The latest report expressed concerns toward the privacy-focused coins like Monero. The report highlighted the rise in the use of these tokens in criminal activities as they are harder to trace.
The report noted the difference between pseudo-anonymous and anonymous tokens. Citing that pseudo-anonymous tokens can be traced back to their public ledger and analyzed for suspicious activities. On the contrary, anonymous tokens such as Monero (XMR) and Zcash (ZEC) are inherently private which do not disclose any data associated with the transacting party.
The report caution over the use of such tokens, even though it’s market presence is very low. The ministry report noted that these tokens are getting more popular by the day and may become a go-to token for criminals.
The use of cryptocurrencies for illicit activities has been proven to be much lower than common belief.
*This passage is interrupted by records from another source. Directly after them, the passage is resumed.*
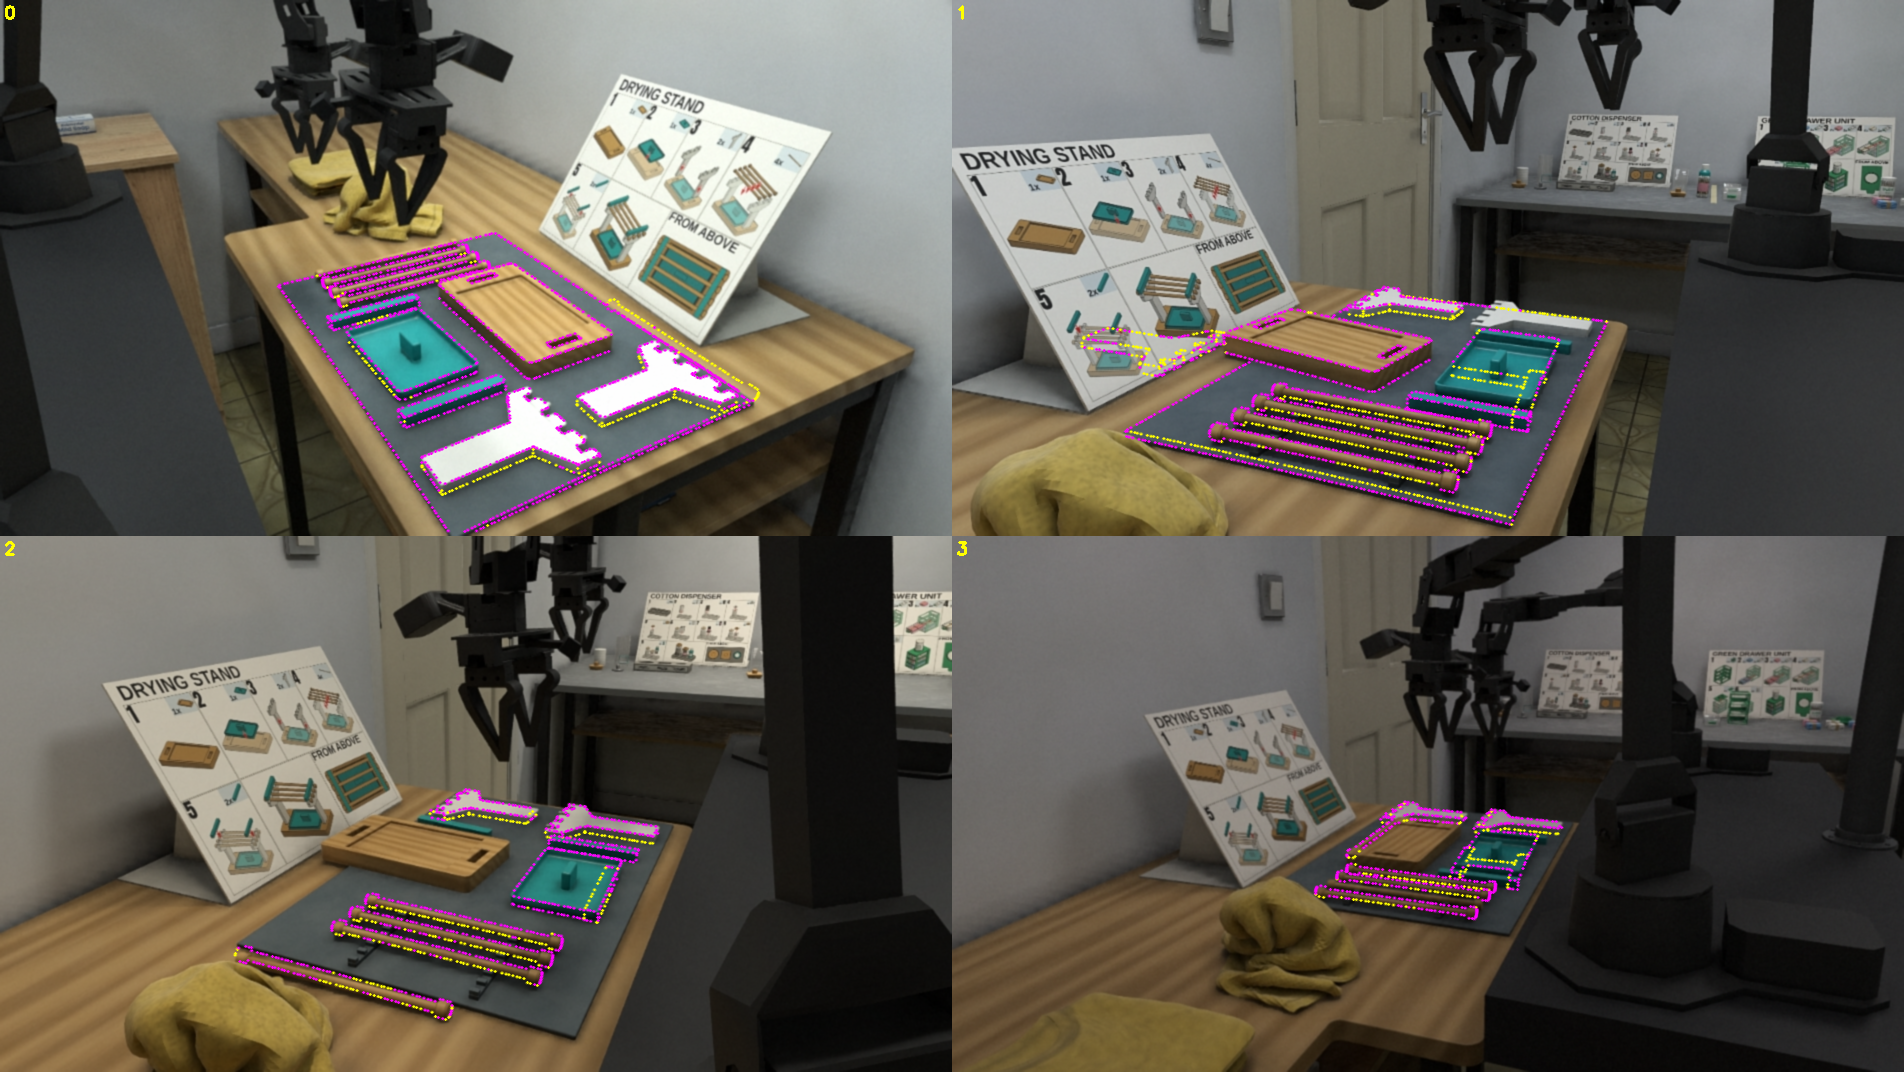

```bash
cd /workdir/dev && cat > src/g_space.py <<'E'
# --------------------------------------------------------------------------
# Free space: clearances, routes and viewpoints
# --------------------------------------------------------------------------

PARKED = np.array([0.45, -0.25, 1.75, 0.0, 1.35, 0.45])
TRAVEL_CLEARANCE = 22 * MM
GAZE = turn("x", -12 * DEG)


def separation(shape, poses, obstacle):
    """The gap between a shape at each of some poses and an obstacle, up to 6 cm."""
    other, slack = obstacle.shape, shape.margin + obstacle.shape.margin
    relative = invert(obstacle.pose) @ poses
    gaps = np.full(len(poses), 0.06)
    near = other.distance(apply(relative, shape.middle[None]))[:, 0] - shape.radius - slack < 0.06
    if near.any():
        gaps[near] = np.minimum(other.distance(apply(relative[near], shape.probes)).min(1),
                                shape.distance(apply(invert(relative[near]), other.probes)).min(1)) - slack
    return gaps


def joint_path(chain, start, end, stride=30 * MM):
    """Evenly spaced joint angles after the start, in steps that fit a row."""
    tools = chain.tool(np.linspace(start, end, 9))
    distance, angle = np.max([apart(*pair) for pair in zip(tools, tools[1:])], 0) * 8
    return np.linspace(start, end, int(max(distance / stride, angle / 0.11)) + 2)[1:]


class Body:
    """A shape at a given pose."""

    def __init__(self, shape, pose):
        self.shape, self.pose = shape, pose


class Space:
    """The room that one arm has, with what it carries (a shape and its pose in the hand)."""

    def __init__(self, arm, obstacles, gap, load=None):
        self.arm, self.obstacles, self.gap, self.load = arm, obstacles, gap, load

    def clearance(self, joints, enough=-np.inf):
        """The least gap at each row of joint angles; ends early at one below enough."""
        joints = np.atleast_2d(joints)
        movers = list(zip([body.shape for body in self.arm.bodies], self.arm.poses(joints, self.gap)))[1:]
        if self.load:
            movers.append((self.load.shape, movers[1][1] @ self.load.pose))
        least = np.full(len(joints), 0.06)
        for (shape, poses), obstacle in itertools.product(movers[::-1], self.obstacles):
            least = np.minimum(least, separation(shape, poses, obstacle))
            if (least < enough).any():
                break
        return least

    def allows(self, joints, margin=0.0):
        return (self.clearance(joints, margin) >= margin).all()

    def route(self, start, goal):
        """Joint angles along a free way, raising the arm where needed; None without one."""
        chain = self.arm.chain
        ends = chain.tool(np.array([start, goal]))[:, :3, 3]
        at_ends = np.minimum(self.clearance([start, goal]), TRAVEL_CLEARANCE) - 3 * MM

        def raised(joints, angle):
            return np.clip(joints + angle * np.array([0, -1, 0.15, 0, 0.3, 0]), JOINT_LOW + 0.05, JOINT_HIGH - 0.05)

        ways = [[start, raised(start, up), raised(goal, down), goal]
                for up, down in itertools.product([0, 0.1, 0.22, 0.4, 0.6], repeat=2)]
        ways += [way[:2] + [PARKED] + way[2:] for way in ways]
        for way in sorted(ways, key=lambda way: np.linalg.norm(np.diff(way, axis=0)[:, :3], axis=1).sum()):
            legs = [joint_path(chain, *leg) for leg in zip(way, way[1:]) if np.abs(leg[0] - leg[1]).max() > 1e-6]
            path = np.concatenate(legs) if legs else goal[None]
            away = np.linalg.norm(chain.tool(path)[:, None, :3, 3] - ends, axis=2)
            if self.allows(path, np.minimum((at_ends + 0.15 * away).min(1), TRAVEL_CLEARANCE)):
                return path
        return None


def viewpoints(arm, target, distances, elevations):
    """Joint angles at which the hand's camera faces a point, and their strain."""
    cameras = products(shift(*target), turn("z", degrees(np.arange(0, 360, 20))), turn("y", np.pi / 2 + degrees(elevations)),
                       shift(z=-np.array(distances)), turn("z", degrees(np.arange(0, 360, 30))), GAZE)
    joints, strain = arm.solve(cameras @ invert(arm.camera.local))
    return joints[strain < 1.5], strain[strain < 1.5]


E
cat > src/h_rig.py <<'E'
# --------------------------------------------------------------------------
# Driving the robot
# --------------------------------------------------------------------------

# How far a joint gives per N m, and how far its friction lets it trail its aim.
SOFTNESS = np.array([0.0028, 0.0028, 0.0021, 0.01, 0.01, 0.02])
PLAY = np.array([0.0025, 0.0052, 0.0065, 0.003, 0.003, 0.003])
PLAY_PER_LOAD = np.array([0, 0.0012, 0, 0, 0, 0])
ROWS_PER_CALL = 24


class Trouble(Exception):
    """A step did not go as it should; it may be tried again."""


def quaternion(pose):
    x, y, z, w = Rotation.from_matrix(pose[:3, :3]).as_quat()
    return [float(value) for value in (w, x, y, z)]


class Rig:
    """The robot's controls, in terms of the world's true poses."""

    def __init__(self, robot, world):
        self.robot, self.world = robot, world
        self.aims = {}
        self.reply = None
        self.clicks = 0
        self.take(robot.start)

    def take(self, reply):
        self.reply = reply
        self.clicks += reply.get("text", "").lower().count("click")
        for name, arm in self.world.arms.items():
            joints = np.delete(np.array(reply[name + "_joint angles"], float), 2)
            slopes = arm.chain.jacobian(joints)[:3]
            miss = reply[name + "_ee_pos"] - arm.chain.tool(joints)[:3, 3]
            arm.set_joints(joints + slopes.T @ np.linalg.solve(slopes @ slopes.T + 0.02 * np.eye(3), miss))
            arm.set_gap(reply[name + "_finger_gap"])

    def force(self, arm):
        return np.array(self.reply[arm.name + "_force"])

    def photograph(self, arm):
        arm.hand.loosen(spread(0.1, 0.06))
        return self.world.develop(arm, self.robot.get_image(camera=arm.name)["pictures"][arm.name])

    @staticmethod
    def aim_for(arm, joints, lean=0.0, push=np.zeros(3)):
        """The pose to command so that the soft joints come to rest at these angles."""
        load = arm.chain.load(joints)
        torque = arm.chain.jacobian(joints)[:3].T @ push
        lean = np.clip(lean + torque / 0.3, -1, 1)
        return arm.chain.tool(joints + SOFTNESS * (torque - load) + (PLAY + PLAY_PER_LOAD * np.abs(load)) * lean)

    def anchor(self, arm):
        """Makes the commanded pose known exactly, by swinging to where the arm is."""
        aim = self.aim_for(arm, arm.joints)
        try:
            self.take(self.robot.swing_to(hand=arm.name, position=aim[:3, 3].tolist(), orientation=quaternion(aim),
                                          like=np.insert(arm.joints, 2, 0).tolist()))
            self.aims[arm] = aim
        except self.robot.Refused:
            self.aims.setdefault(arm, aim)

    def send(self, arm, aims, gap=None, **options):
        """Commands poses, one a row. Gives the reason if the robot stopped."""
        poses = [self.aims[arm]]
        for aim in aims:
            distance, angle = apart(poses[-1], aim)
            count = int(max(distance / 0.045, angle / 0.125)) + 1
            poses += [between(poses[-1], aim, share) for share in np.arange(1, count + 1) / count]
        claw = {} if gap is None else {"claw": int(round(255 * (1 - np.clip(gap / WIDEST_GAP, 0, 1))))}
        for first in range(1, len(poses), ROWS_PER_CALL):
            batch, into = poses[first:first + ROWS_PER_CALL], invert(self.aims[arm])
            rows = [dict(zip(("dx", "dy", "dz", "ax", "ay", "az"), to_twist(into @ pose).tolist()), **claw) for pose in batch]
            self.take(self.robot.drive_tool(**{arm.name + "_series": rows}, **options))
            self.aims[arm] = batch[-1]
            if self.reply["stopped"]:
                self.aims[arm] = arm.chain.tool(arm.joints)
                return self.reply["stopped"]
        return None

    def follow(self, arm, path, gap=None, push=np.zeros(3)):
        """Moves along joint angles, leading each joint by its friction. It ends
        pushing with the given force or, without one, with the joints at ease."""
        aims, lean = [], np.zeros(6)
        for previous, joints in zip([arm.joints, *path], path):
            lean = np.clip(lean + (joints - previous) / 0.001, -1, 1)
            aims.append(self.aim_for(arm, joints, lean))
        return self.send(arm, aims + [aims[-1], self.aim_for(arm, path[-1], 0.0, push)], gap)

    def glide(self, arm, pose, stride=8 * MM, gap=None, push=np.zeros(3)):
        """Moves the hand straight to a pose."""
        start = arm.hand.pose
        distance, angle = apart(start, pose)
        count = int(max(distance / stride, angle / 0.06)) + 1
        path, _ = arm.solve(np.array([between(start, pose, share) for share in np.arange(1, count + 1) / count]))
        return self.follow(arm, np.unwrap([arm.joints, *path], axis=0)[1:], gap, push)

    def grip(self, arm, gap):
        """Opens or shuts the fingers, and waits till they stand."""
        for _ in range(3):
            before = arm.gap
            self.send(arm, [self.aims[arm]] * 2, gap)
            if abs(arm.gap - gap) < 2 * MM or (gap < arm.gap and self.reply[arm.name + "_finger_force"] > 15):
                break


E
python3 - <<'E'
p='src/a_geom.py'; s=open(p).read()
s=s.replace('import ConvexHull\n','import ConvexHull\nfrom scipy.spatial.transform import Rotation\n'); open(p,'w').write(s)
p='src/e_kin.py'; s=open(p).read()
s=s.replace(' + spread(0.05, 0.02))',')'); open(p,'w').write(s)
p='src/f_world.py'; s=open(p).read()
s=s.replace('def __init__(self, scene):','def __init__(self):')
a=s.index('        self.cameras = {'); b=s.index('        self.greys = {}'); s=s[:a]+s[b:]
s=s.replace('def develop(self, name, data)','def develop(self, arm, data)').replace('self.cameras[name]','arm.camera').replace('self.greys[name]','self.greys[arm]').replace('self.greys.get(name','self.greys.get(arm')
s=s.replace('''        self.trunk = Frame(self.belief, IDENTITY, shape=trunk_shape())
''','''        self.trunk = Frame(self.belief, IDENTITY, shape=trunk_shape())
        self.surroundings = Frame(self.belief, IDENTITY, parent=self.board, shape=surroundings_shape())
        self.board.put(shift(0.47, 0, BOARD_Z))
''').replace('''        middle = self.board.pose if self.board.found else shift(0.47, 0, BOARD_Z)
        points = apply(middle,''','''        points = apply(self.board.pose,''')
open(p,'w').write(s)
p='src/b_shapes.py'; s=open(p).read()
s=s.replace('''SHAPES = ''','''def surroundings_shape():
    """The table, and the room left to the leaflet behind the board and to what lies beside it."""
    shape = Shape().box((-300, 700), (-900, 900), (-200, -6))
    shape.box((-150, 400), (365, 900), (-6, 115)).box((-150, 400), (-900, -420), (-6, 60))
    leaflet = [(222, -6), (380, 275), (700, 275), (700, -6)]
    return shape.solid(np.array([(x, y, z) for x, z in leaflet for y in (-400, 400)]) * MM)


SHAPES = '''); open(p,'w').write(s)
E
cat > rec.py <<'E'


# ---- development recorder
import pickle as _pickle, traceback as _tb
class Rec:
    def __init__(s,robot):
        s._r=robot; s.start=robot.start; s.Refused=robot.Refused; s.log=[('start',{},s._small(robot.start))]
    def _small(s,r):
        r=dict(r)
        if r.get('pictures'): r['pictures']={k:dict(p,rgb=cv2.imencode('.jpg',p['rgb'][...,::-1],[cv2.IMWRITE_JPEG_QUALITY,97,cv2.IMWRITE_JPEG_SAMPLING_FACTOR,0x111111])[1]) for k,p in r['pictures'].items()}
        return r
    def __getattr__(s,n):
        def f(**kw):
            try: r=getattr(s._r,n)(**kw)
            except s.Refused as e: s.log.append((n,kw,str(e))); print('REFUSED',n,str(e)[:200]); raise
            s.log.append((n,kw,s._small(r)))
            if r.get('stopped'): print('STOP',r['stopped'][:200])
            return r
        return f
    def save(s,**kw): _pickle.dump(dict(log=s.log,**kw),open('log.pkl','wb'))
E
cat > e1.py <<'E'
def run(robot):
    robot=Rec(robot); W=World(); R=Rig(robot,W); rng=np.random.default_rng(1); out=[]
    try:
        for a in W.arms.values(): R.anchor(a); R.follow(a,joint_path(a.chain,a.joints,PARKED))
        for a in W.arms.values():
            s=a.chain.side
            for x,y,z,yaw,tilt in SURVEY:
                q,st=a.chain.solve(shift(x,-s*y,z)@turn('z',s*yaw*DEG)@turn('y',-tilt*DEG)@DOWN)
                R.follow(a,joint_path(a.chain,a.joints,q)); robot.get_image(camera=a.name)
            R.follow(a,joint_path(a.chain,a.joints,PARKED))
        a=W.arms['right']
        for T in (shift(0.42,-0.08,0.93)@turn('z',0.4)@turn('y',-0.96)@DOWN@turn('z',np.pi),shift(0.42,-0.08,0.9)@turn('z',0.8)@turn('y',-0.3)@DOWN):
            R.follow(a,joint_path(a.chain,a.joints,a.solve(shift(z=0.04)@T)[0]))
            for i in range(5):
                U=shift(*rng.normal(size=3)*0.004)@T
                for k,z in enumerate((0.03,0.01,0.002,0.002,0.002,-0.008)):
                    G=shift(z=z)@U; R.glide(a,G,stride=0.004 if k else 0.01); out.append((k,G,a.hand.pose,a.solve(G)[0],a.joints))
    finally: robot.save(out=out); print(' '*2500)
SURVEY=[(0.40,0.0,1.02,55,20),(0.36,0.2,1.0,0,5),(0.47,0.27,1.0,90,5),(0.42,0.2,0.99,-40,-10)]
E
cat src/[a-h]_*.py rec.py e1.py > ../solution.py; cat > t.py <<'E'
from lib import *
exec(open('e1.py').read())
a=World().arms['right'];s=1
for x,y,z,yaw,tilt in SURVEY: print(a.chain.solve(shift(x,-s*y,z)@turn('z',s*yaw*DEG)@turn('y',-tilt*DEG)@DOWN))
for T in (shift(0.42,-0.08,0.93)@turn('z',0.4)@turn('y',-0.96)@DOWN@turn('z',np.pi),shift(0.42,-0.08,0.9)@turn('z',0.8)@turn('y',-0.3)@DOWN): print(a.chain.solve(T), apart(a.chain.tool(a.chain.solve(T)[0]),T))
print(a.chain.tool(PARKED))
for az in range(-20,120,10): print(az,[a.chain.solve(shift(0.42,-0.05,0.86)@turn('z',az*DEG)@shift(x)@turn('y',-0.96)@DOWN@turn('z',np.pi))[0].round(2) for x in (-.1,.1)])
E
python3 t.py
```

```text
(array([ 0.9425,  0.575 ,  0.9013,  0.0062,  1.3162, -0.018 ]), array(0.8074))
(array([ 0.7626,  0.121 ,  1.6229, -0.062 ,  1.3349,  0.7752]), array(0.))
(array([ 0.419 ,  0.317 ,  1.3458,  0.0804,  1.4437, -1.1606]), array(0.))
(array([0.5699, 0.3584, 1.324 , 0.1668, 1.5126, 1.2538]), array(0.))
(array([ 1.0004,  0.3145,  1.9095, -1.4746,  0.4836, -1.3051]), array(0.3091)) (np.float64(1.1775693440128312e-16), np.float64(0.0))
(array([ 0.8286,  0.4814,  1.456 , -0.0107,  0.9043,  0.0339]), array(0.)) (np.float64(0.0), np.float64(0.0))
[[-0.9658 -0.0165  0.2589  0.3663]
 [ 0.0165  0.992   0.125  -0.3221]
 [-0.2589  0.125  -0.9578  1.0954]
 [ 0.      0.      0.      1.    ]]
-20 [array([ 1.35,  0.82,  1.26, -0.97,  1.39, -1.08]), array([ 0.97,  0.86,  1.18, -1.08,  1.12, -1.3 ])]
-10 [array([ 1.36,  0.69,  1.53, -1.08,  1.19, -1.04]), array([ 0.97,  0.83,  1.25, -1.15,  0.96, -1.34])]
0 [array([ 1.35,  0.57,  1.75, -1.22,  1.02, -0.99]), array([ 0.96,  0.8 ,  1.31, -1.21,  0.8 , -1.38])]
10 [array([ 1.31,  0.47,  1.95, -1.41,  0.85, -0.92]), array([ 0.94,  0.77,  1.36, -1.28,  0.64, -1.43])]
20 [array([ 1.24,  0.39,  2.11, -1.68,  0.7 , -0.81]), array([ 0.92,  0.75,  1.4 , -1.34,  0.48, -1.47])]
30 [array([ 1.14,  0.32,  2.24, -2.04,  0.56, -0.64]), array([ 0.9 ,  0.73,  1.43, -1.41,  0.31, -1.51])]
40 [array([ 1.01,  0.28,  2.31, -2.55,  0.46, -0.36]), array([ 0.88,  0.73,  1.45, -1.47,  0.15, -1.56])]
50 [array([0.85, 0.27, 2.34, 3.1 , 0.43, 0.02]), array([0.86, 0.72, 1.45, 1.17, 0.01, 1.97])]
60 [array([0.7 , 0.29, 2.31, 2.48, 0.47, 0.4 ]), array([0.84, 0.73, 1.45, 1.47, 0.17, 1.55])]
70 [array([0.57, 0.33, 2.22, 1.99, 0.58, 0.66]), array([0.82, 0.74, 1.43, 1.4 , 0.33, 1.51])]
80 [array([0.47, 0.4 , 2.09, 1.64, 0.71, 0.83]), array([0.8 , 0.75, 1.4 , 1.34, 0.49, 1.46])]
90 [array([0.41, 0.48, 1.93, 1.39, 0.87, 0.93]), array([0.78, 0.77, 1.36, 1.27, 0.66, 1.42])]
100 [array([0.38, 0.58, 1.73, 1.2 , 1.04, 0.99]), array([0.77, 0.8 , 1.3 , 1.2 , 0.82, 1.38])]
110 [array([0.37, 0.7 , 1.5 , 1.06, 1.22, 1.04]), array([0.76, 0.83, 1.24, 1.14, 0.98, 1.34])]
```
A team at MIT with the help of AI found that only 1-2 percent of Bitcoin transactions have been ever used for criminal activities.
The price volatility of these digital assets makes it difficult to be used as a mode of payment and thus stablecoins can become a convenient way of launching money than other crypto assets. The report noted,
“The use of cash, in contrast to the use of pseudonymous crypto assets, leaves no traceable footprint and is easy to handle, so it can be assumed that, for example, the transfer of funds in the field of terrorism financing alongside money transfer service providers currently continues mainly via cash couriers.”